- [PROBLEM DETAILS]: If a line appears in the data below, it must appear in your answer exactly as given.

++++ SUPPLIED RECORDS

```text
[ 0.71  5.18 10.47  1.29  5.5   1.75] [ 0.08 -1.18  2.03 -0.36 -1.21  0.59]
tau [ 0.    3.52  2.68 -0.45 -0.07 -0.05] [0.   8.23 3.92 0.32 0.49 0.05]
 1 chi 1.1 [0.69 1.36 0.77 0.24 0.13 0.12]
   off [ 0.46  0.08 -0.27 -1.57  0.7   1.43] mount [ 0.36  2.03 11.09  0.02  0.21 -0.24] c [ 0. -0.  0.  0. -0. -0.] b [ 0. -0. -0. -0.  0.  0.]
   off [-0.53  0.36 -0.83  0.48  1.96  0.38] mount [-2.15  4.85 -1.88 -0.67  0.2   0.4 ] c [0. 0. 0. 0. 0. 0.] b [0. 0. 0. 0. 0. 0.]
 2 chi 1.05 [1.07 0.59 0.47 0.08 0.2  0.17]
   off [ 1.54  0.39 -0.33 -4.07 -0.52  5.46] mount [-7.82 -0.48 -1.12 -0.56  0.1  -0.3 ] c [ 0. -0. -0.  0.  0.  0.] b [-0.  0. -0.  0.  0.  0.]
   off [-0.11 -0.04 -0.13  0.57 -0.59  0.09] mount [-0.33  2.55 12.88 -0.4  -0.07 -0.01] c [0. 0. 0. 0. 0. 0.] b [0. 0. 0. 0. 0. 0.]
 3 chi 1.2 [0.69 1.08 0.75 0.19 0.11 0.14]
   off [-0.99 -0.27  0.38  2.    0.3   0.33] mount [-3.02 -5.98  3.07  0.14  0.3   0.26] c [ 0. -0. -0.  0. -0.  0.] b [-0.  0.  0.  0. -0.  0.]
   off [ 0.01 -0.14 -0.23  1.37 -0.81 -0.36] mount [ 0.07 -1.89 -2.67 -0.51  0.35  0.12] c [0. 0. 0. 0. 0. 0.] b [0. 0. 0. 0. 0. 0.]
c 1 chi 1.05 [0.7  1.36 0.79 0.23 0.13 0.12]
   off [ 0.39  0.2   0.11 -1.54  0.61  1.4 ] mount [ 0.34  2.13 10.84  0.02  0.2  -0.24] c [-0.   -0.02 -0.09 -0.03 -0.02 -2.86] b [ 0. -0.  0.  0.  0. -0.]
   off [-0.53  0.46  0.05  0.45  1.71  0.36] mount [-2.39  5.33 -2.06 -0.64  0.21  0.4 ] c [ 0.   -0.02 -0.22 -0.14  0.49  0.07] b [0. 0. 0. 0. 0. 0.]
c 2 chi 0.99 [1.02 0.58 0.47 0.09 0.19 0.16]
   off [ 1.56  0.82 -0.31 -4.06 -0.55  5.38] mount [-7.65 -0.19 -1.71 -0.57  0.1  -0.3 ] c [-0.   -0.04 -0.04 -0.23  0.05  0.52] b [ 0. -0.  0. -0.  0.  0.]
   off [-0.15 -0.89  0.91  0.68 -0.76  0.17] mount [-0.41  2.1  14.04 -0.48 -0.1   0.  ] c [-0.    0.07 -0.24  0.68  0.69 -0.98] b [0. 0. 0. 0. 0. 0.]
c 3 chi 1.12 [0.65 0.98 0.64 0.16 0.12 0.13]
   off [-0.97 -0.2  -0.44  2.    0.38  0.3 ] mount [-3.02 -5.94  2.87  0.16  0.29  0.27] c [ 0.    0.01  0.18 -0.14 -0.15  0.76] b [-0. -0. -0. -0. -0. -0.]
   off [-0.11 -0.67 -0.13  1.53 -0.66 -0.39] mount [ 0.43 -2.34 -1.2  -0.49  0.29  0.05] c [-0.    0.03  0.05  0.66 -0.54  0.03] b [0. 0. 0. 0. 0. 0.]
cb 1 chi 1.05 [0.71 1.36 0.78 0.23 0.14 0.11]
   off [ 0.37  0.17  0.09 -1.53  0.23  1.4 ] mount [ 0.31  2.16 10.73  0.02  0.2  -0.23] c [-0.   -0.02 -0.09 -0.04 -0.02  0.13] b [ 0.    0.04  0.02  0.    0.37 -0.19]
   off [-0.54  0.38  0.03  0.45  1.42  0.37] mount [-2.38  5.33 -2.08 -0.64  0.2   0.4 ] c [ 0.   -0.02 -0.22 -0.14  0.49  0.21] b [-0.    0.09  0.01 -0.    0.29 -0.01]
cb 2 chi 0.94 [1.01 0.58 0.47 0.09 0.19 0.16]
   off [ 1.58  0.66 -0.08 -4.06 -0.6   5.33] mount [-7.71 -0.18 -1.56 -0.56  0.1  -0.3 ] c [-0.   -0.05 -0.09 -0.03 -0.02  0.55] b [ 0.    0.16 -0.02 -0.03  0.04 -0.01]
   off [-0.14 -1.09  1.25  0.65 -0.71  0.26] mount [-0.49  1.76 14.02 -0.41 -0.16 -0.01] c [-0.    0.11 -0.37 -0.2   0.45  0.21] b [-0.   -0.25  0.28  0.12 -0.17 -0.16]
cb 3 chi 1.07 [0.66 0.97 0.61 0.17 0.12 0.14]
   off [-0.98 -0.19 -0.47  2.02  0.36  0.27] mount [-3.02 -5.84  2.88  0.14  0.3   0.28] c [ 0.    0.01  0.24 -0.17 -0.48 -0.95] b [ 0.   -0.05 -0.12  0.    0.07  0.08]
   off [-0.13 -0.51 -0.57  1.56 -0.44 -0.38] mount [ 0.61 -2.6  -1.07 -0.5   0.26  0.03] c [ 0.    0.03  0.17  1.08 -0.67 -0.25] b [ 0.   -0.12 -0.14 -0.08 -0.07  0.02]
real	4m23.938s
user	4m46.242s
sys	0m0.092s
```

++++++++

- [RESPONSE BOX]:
```text
[ 0.71  5.18 10.47  1.29  5.5   1.75] [ 0.08 -1.18  2.03 -0.36 -1.21  0.59]
tau [ 0.    3.52  2.68 -0.45 -0.07 -0.05] [0.   8.23 3.92 0.32 0.49 0.05]
 1 chi 1.1 [0.69 1.36 0.77 0.24 0.13 0.12]
   off [ 0.46  0.08 -0.27 -1.57  0.7   1.43] mount [ 0.36  2.03 11.09  0.02  0.21 -0.24] c [ 0. -0.  0.  0. -0. -0.] b [ 0. -0. -0. -0.  0.  0.]
   off [-0.53  0.36 -0.83  0.48  1.96  0.38] mount [-2.15  4.85 -1.88 -0.67  0.2   0.4 ] c [0. 0. 0. 0. 0. 0.] b [0. 0. 0. 0. 0. 0.]
 2 chi 1.05 [1.07 0.59 0.47 0.08 0.2  0.17]
   off [ 1.54  0.39 -0.33 -4.07 -0.52  5.46] mount [-7.82 -0.48 -1.12 -0.56  0.1  -0.3 ] c [ 0. -0. -0.  0.  0.  0.] b [-0.  0. -0.  0.  0.  0.]
   off [-0.11 -0.04 -0.13  0.57 -0.59  0.09] mount [-0.33  2.55 12.88 -0.4  -0.07 -0.01] c [0. 0. 0. 0. 0. 0.] b [0. 0. 0. 0. 0. 0.]
 3 chi 1.2 [0.69 1.08 0.75 0.19 0.11 0.14]
   off [-0.99 -0.27  0.38  2.    0.3   0.33] mount [-3.02 -5.98  3.07  0.14  0.3   0.26] c [ 0. -0. -0.  0. -0.  0.] b [-0.  0.  0.  0. -0.  0.]
   off [ 0.01 -0.14 -0.23  1.37 -0.81 -0.36] mount [ 0.07 -1.89 -2.67 -0.51  0.35  0.12] c [0. 0. 0. 0. 0. 0.] b [0. 0. 0. 0. 0. 0.]
c 1 chi 1.05 [0.7  1.36 0.79 0.23 0.13 0.12]
   off [ 0.39  0.2   0.11 -1.54  0.61  1.4 ] mount [ 0.34  2.13 10.84  0.02  0.2  -0.24] c [-0.   -0.02 -0.09 -0.03 -0.02 -2.86] b [ 0. -0.  0.  0.  0. -0.]
   off [-0.53  0.46  0.05  0.45  1.71  0.36] mount [-2.39  5.33 -2.06 -0.64  0.21  0.4 ] c [ 0.   -0.02 -0.22 -0.14  0.49  0.07] b [0. 0. 0. 0. 0. 0.]
c 2 chi 0.99 [1.02 0.58 0.47 0.09 0.19 0.16]
   off [ 1.56  0.82 -0.31 -4.06 -0.55  5.38] mount [-7.65 -0.19 -1.71 -0.57  0.1  -0.3 ] c [-0.   -0.04 -0.04 -0.23  0.05  0.52] b [ 0. -0.  0. -0.  0.  0.]
   off [-0.15 -0.89  0.91  0.68 -0.76  0.17] mount [-0.41  2.1  14.04 -0.48 -0.1   0.  ] c [-0.    0.07 -0.24  0.68  0.69 -0.98] b [0. 0. 0. 0. 0. 0.]
c 3 chi 1.12 [0.65 0.98 0.64 0.16 0.12 0.13]
   off [-0.97 -0.2  -0.44  2.    0.38  0.3 ] mount [-3.02 -5.94  2.87  0.16  0.29  0.27] c [ 0.    0.01  0.18 -0.14 -0.15  0.76] b [-0. -0. -0. -0. -0. -0.]
   off [-0.11 -0.67 -0.13  1.53 -0.66 -0.39] mount [ 0.43 -2.34 -1.2  -0.49  0.29  0.05] c [-0.    0.03  0.05  0.66 -0.54  0.03] b [0. 0. 0. 0. 0. 0.]
cb 1 chi 1.05 [0.71 1.36 0.78 0.23 0.14 0.11]
   off [ 0.37  0.17  0.09 -1.53  0.23  1.4 ] mount [ 0.31  2.16 10.73  0.02  0.2  -0.23] c [-0.   -0.02 -0.09 -0.04 -0.02  0.13] b [ 0.    0.04  0.02  0.    0.37 -0.19]
   off [-0.54  0.38  0.03  0.45  1.42  0.37] mount [-2.38  5.33 -2.08 -0.64  0.2   0.4 ] c [ 0.   -0.02 -0.22 -0.14  0.49  0.21] b [-0.    0.09  0.01 -0.    0.29 -0.01]
cb 2 chi 0.94 [1.01 0.58 0.47 0.09 0.19 0.16]
   off [ 1.58  0.66 -0.08 -4.06 -0.6   5.33] mount [-7.71 -0.18 -1.56 -0.56  0.1  -0.3 ] c [-0.   -0.05 -0.09 -0.03 -0.02  0.55] b [ 0.    0.16 -0.02 -0.03  0.04 -0.01]
   off [-0.14 -1.09  1.25  0.65 -0.71  0.26] mount [-0.49  1.76 14.02 -0.41 -0.16 -0.01] c [-0.    0.11 -0.37 -0.2   0.45  0.21] b [-0.   -0.25  0.28  0.12 -0.17 -0.16]
cb 3 chi 1.07 [0.66 0.97 0.61 0.17 0.12 0.14]
   off [-0.98 -0.19 -0.47  2.02  0.36  0.27] mount [-3.02 -5.84  2.88  0.14  0.3   0.28] c [ 0.    0.01  0.24 -0.17 -0.48 -0.95] b [ 0.   -0.05 -0.12  0.    0.07  0.08]
   off [-0.13 -0.51 -0.57  1.56 -0.44 -0.38] mount [ 0.61 -2.6  -1.07 -0.5   0.26  0.03] c [ 0.    0.03  0.17  1.08 -0.67 -0.25] b [ 0.   -0.12 -0.14 -0.08 -0.07  0.02]
real	4m23.938s
user	4m46.242s
sys	0m0.092s
```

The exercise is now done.